Grassroots Money Signals Early Revolt Against Status Quo in Key West Mayor’s Race
First finance filing shows residents backing quality of life over profit as establishment money waits.

As reporting day approaches for the first round of campaign finance disclosures in Key West’s mayoral and City Commission races, the earliest filing to hit the books is already offering a revealing snapshot of the electorate’s mood — and its growing impatience with business as usual.
That first report came from Sam Kaufman, a sitting city commissioner who is forgoing his commission seat to challenge Mayor Danise Henriquez for the city’s top job.
Kaufman’s filing shows he has raised approximately $61,000 from about 350 contributors, a donor pool dominated by small, grassroots contributions rather than a handful of large checks. The overwhelming majority of donations fall in the $20-to-$50 range, a pattern that campaign observers say reflects broad-based resident support rather than institutional backing.
First Filing, Early Signal
Kaufman’s report is the first major disclosure of the current election cycle, arriving ahead of filings expected soon from other mayoral and City Commission candidates. Its timing gives it outsized significance, setting an early benchmark not only for fundraising totals, but for who is — and is not — underwriting local campaigns.
The filing also shows Kaufman loaned his campaign $10,000 early in the race, a move widely viewed as routine for competitive municipal candidates seeking to cover startup costs and compliance expenses before fundraising accelerates.
Grassroots by Volume, Not Slogan
In sheer numbers, Kaufman’s small-dollar contributions vastly outnumber larger donations, creating a donor base that is broad rather than concentrated.
The list of contributors reads like a cross-section of the island city: retirees, teachers, nurses, electricians, fishing guides, charter captains, musicians, artists, service workers and small-business owners — residents who appear motivated less by access to City Hall than by concern that unchecked growth and profit-driven decision-making are eroding the quality of life that defines Key West.
Campaign finance experts often note that this structure — many modest donations instead of a few dominant benefactors — is a hallmark of grassroots municipal campaigns, particularly in races centered on transparency, trust and neighborhood credibility.
Who Isn’t Giving Matters
Equally telling is who does not appear in Kaufman’s report.

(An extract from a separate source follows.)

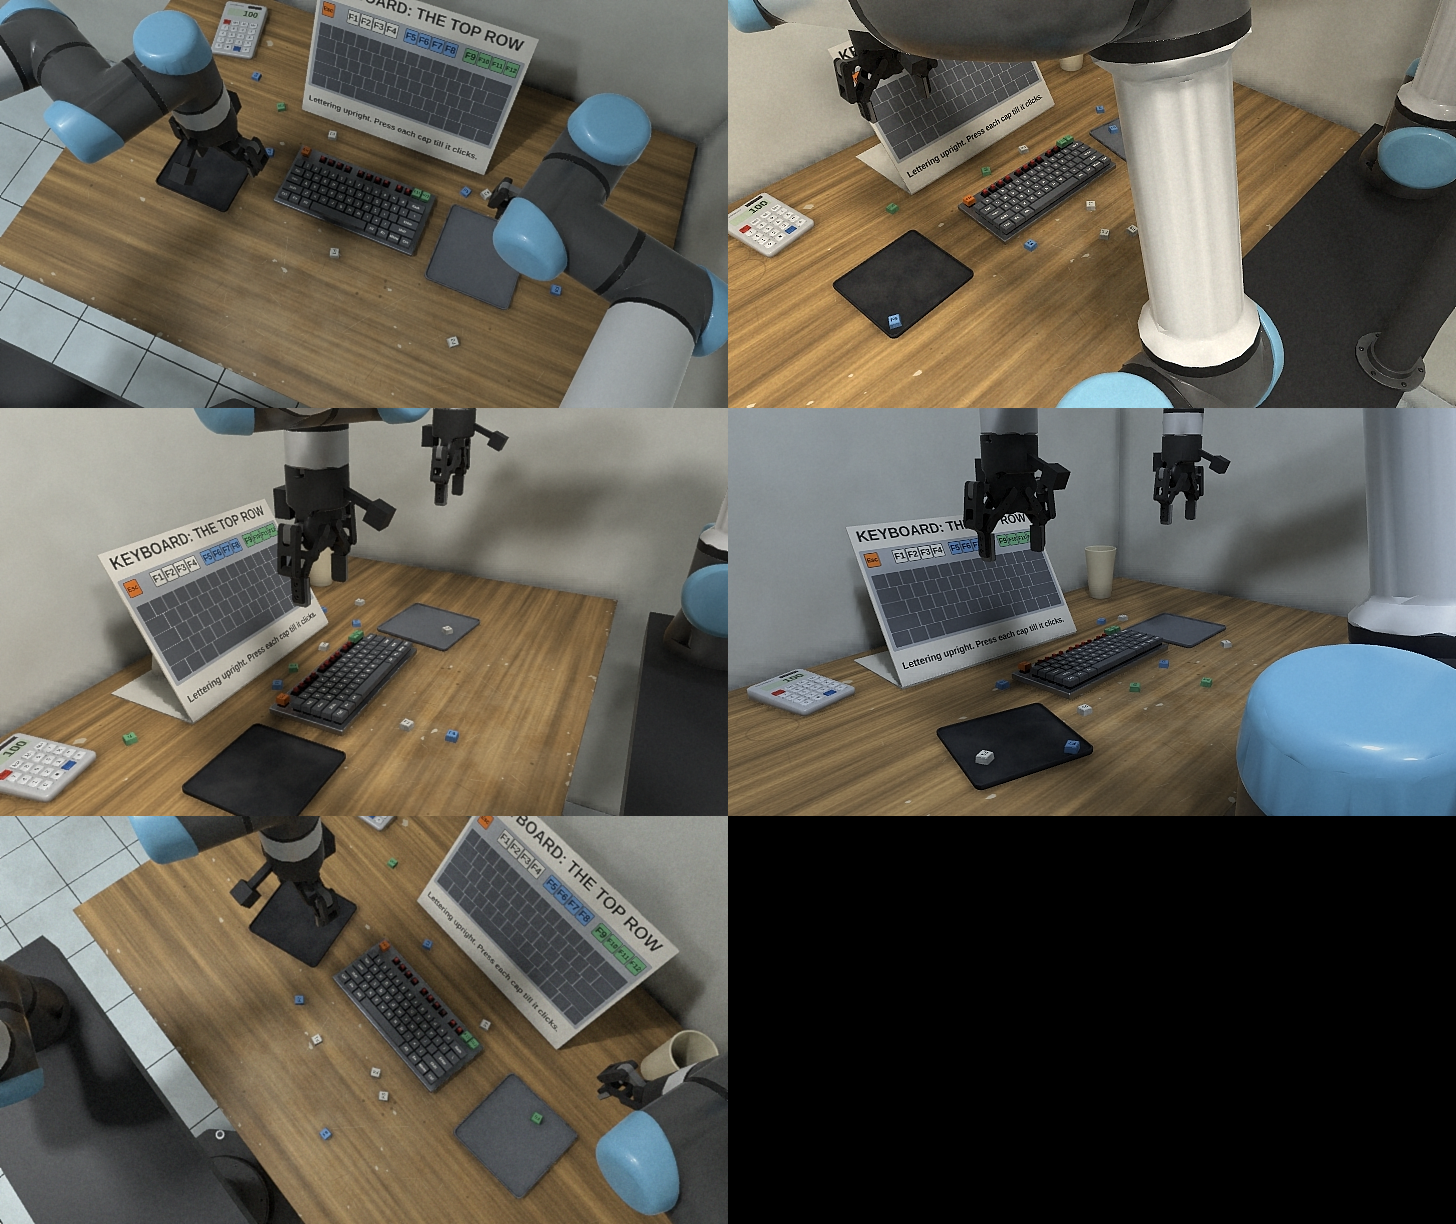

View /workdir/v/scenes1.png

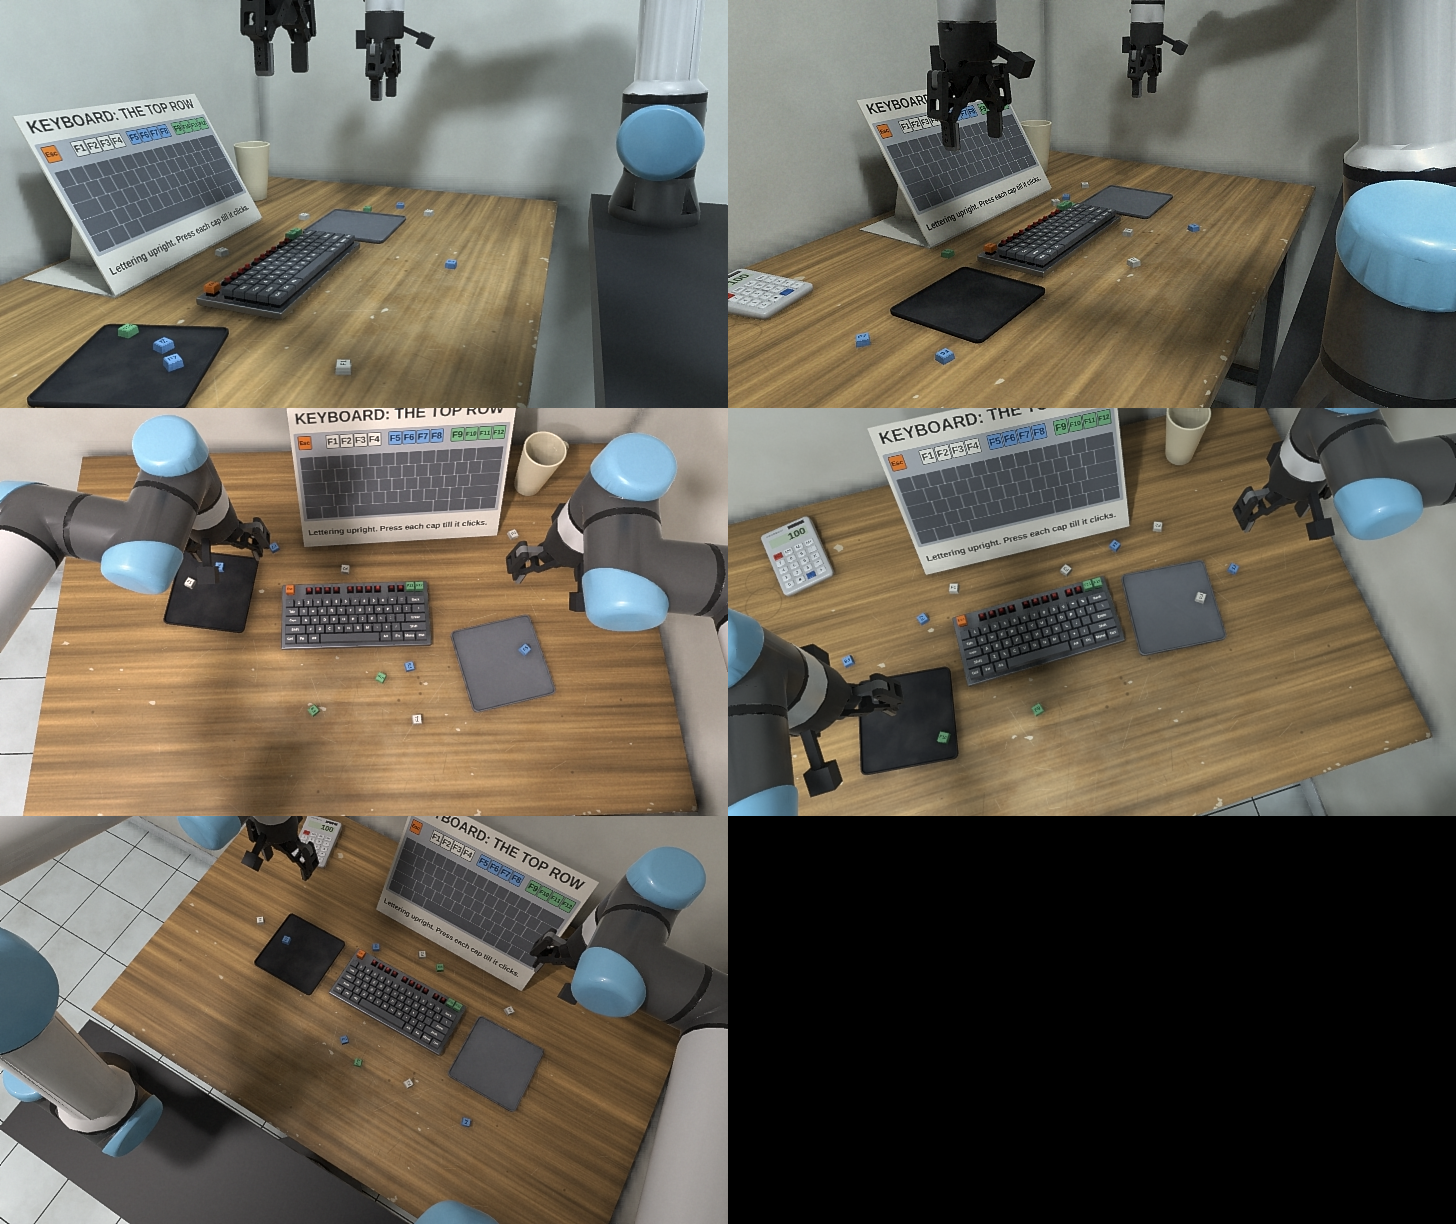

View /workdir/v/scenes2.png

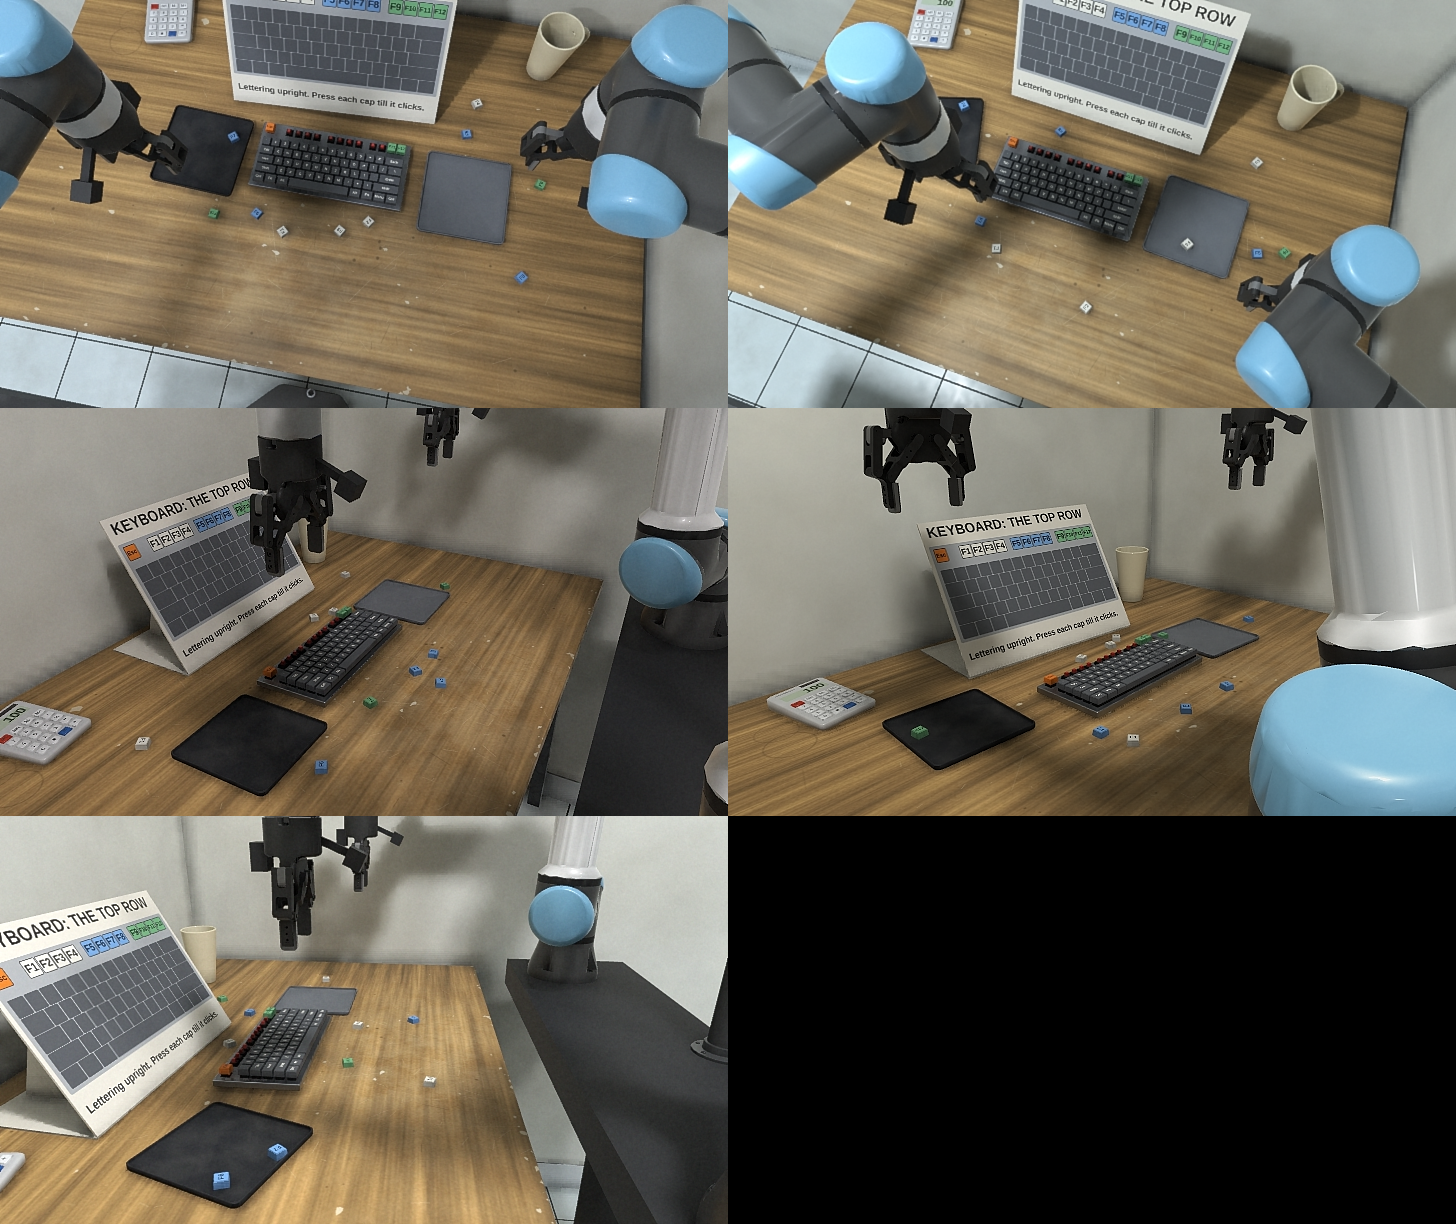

The filing shows no contributions from major tourism and development interests long associated with influence at City Hall, including Historic Tours of America, Brightwild, or businesses tied to the Spottswood Companies and other Chamber of Commerce–aligned entities.
Absent as well are donations from individuals frequently identified by critics as part of the island’s political and development establishment — including donors associated with the Swift, Belland and Walsh names — whose contributions have appeared regularly in prior election cycles.
Those same names are widely expected to surface prominently in the campaign coffers of more establishment-aligned candidates, including Henriquez, City Commissioner Lissette Carey, and City Commission candidate Mark Rossi, as additional reports are filed ahead of the deadline.
A City in Political Flux
The contrast comes as Key West’s political landscape remains unsettled following the death of Commissioner Mary Lou Hoover, whose passing created a vacancy on the City Commission and reshaped expectations across multiple races.
It remains unclear whether former city manager Greg Veliz, who was appointed to fill the vacant seat, will keep his public pledge not to seek election to the chair — a decision that could further influence the balance between establishment-backed candidates and those running on reform platforms.
Quality of Life vs. Profit at Any Cost
For now, Kaufman’s early filing stands as the first hard data point of the election cycle, suggesting a growing bloc of voters is willing to put small but deliberate money behind a campaign framed around transparency, accountability and recalibrating City Hall priorities.
As additional campaign finance reports roll in, Kaufman’s disclosure will serve as an early point of comparison — not just in dollars raised, but in who is doing the giving, and what those contributions signal about a city wrestling with whether its future will be shaped primarily by residents or by profit at any cost.